While on the Supreme Court bench, he was a member of the Judicial Conduct Committee of the Judicial Service Commission between 2019 and 2023. In that capacity, he wrote for a majority of the Judicial Conduct Appeal Committee in dismissing Chief Justice Mogoeng Mogoeng's appeal against a finding of misconduct arising from Mogoeng's public remarks about the State of Israel.

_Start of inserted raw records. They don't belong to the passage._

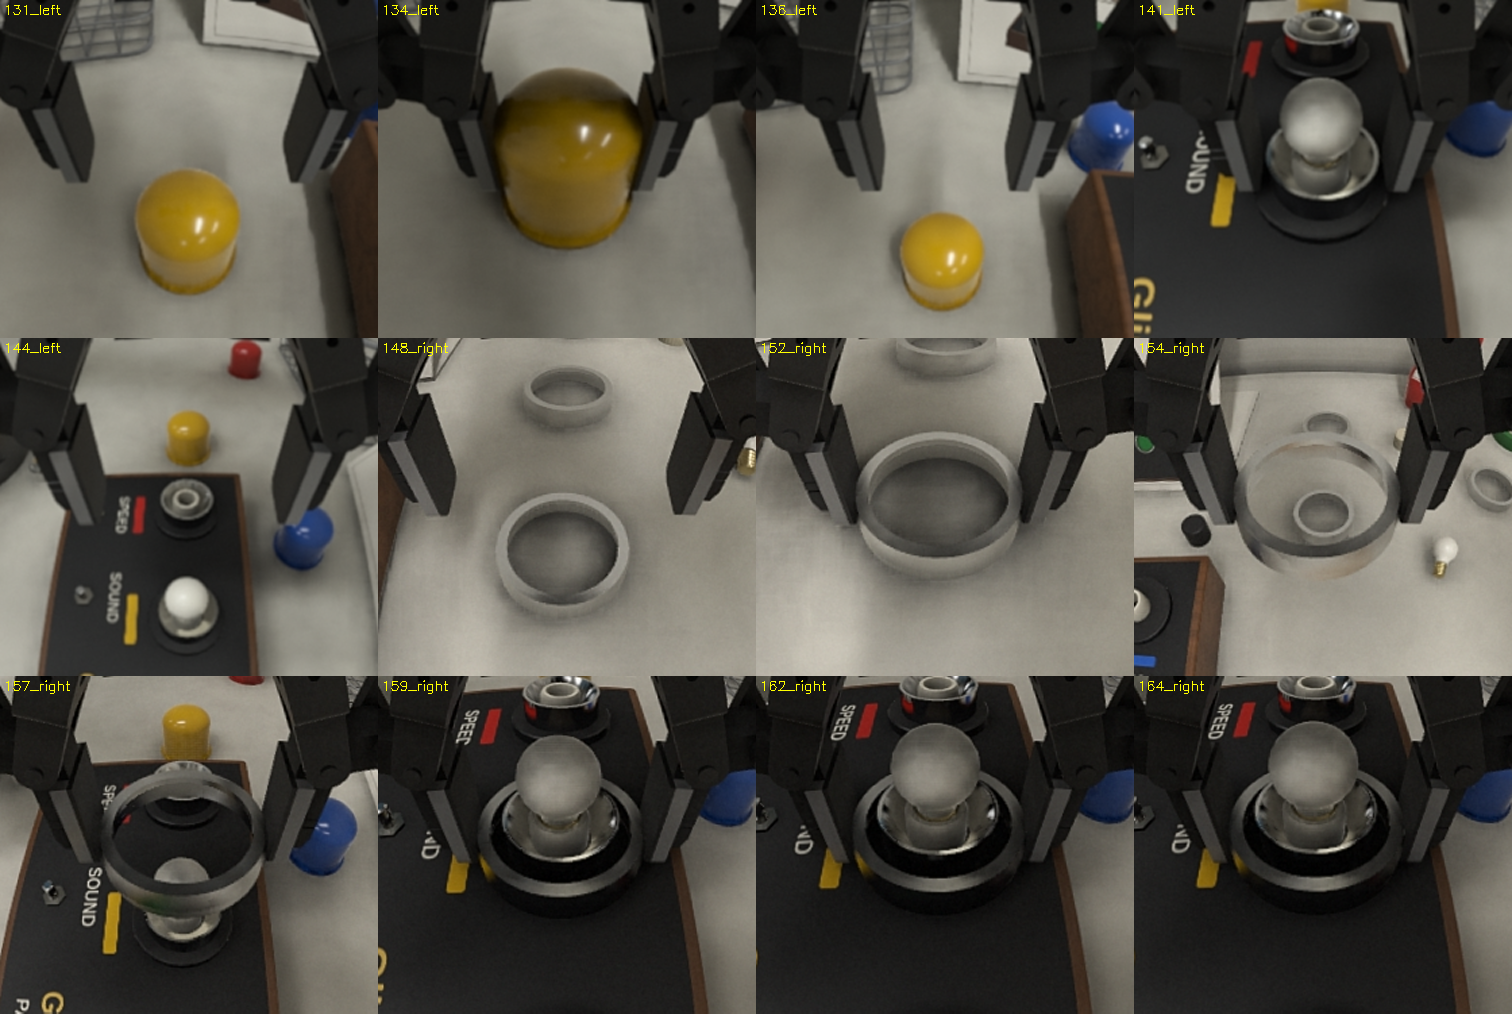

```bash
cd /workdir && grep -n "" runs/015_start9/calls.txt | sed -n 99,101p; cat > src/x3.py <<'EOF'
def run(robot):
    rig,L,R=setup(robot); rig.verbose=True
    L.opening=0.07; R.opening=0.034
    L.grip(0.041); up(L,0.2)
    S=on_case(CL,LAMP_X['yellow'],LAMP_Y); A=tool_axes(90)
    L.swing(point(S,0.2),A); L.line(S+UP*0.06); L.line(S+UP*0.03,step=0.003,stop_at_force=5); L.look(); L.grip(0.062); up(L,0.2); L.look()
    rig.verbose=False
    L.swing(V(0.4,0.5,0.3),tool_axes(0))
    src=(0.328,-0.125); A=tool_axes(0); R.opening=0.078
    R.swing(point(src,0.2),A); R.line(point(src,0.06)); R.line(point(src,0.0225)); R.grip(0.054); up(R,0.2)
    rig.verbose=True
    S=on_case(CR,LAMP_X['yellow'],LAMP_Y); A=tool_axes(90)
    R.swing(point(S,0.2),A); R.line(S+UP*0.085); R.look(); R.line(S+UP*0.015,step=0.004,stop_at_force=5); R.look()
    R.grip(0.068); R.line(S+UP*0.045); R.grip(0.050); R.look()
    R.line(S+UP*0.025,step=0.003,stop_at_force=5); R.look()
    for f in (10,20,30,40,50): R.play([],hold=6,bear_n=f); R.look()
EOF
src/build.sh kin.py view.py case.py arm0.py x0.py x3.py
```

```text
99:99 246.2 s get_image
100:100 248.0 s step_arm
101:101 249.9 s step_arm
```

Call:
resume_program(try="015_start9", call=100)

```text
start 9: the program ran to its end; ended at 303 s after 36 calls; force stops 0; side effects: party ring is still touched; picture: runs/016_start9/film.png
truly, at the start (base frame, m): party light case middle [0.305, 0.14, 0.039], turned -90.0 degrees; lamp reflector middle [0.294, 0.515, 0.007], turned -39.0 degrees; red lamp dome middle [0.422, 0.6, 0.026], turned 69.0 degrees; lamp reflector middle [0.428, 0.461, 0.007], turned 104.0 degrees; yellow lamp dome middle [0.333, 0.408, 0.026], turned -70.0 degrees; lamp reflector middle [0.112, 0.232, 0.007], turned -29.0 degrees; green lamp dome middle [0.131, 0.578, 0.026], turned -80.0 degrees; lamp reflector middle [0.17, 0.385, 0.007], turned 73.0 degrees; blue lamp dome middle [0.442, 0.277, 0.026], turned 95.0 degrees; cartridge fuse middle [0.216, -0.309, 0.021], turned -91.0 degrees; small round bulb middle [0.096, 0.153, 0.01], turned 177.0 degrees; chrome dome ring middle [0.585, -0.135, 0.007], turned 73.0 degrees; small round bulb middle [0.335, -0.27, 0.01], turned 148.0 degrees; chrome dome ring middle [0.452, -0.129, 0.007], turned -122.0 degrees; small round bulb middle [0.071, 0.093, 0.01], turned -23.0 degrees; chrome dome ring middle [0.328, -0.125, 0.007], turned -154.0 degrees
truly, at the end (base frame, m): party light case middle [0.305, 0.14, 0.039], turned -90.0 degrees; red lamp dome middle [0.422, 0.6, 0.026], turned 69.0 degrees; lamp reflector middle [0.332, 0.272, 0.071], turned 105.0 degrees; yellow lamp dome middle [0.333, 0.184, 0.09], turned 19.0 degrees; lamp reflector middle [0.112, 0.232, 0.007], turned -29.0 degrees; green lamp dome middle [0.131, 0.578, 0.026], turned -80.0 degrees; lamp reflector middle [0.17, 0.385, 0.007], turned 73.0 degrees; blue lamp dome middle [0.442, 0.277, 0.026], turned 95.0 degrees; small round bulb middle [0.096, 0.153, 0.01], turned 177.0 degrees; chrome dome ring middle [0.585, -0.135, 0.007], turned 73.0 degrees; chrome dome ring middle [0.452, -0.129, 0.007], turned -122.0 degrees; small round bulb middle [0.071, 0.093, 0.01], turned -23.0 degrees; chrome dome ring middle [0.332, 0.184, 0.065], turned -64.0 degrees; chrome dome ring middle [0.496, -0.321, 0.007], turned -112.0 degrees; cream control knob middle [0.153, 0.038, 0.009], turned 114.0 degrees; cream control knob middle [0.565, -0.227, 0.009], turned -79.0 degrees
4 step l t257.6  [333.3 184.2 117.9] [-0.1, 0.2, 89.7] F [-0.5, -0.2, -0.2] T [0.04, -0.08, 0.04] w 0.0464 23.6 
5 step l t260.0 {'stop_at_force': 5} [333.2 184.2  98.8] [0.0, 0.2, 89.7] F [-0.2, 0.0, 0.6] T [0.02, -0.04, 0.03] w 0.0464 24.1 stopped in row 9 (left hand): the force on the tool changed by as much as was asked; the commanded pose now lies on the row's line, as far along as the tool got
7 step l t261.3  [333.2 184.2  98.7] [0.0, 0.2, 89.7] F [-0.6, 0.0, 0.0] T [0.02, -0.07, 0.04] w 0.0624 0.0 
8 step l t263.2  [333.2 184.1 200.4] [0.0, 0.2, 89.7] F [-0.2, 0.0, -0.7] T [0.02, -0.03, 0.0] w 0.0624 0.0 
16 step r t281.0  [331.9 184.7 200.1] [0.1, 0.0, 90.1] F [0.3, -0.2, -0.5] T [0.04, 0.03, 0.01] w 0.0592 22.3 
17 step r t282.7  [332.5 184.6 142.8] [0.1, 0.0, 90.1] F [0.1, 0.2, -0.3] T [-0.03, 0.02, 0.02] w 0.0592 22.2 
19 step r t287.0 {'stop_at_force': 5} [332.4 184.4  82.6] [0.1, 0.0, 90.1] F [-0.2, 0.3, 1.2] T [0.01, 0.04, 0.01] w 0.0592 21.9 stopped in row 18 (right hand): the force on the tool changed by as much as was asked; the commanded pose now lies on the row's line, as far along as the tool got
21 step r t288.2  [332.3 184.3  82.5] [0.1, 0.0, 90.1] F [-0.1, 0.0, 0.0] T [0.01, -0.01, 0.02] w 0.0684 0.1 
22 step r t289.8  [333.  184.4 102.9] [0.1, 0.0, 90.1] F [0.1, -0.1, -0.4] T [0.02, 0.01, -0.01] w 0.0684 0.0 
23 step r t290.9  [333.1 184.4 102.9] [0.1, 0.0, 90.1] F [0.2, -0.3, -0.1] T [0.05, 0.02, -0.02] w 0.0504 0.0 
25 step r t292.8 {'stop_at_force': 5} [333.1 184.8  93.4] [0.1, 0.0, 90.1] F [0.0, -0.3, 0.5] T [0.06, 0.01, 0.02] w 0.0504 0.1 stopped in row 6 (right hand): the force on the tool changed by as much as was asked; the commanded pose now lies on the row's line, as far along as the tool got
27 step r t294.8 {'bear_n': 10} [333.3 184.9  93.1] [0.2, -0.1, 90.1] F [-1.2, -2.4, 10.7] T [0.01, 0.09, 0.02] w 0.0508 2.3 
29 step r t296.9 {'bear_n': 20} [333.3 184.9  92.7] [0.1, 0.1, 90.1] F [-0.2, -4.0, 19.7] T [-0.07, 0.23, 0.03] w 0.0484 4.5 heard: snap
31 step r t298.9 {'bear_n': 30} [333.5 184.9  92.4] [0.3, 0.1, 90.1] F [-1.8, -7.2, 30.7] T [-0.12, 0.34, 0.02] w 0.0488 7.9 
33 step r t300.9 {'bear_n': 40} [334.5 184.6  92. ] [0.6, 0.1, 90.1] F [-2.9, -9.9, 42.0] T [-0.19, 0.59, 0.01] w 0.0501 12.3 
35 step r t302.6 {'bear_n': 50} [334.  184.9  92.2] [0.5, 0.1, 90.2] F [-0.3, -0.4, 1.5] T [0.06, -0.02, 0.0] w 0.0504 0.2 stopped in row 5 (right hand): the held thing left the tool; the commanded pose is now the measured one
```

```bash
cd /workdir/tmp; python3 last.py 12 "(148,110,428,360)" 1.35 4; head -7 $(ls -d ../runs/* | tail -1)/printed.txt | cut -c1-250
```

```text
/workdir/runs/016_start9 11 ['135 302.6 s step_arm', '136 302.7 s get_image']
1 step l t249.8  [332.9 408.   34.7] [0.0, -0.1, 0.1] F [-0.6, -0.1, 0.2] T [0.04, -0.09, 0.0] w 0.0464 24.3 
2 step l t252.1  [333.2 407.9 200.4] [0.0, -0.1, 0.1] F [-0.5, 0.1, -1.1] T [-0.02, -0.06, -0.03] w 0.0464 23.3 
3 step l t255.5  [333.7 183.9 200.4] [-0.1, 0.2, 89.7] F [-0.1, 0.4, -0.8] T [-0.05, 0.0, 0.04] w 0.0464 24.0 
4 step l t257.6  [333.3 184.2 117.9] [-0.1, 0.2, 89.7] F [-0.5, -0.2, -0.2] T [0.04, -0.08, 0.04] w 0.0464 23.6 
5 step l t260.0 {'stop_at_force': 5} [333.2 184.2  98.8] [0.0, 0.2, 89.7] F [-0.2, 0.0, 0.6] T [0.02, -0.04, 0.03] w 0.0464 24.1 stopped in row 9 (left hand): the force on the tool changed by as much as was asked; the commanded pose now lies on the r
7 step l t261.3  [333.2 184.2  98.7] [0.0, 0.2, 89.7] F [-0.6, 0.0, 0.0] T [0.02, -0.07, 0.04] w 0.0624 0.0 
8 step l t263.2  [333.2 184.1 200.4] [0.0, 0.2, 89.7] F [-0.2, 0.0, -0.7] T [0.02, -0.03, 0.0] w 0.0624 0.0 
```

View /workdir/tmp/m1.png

=== Constitutional Court ===

Between July and December 2017, he was an acting judge in the Constitutional Court of South Africa, filling the seat of Raymond Zondo. He wrote the Constitutional Court's majority judgement in Levenstein v Estate of the Late Sidney Lewis Frankel, which declared Section 18 of the Criminal Procedure Act to be unconstitutional insofar as it prescribed a 20-year limit on the prosecution of certain sexual offences.'

=== Electoral Court ===

In August 2022, Zondi was appointed as acting chairperson of the Electoral Court of South Africa, a specialised court established to review decisions of the Electoral Commission. In October that year, he was one of two candidates interviewed to fill the position permanently, the other being Connie Mocumie. He told the Judicial Service Commission that he would increase the size of the court from five judges to ten in order to deal with the anticipated increase in workload ahead of the 2024 general election. The commission recommended him for appointment, and President Cyril Ramaphosa confirmed his permanent appointment in December 2022.

Zondi was chairperson of the Electoral Court during the 2024 South African general election. In that capacity, in April 2024, he wrote the majority judgment in MK Party v Electoral Commission, in which the court ruled that former President Zuma was eligible to stand as a candidate for his MK Party in the election. That judgment was overturned by the Constitutional Court in May 2024.

=== Deputy Presidency ===
On 21 May 2024, the Judicial Service Commission interviewed Zondi as the sole candidate for appointment as deputy president of the Supreme Court of Appeal. President Ramaphosa had nominated Zondi for that position in February, as the incumbent deputy president, Xola Petse, was due to retire on 10 July. The Constitutional Court had handed down judgment in MK Party the day before his interview, and, when asked about the divergence between his judgment and that of the higher court, Zondi said that there was "no right or wrong" in statutory interpretation.

After the interviews, the Judicial Service Commission announced that it would recommend Zondi as suitable for appointment as deputy president.

== Personal life ==

Zondi has a spouse, Vera, and three children.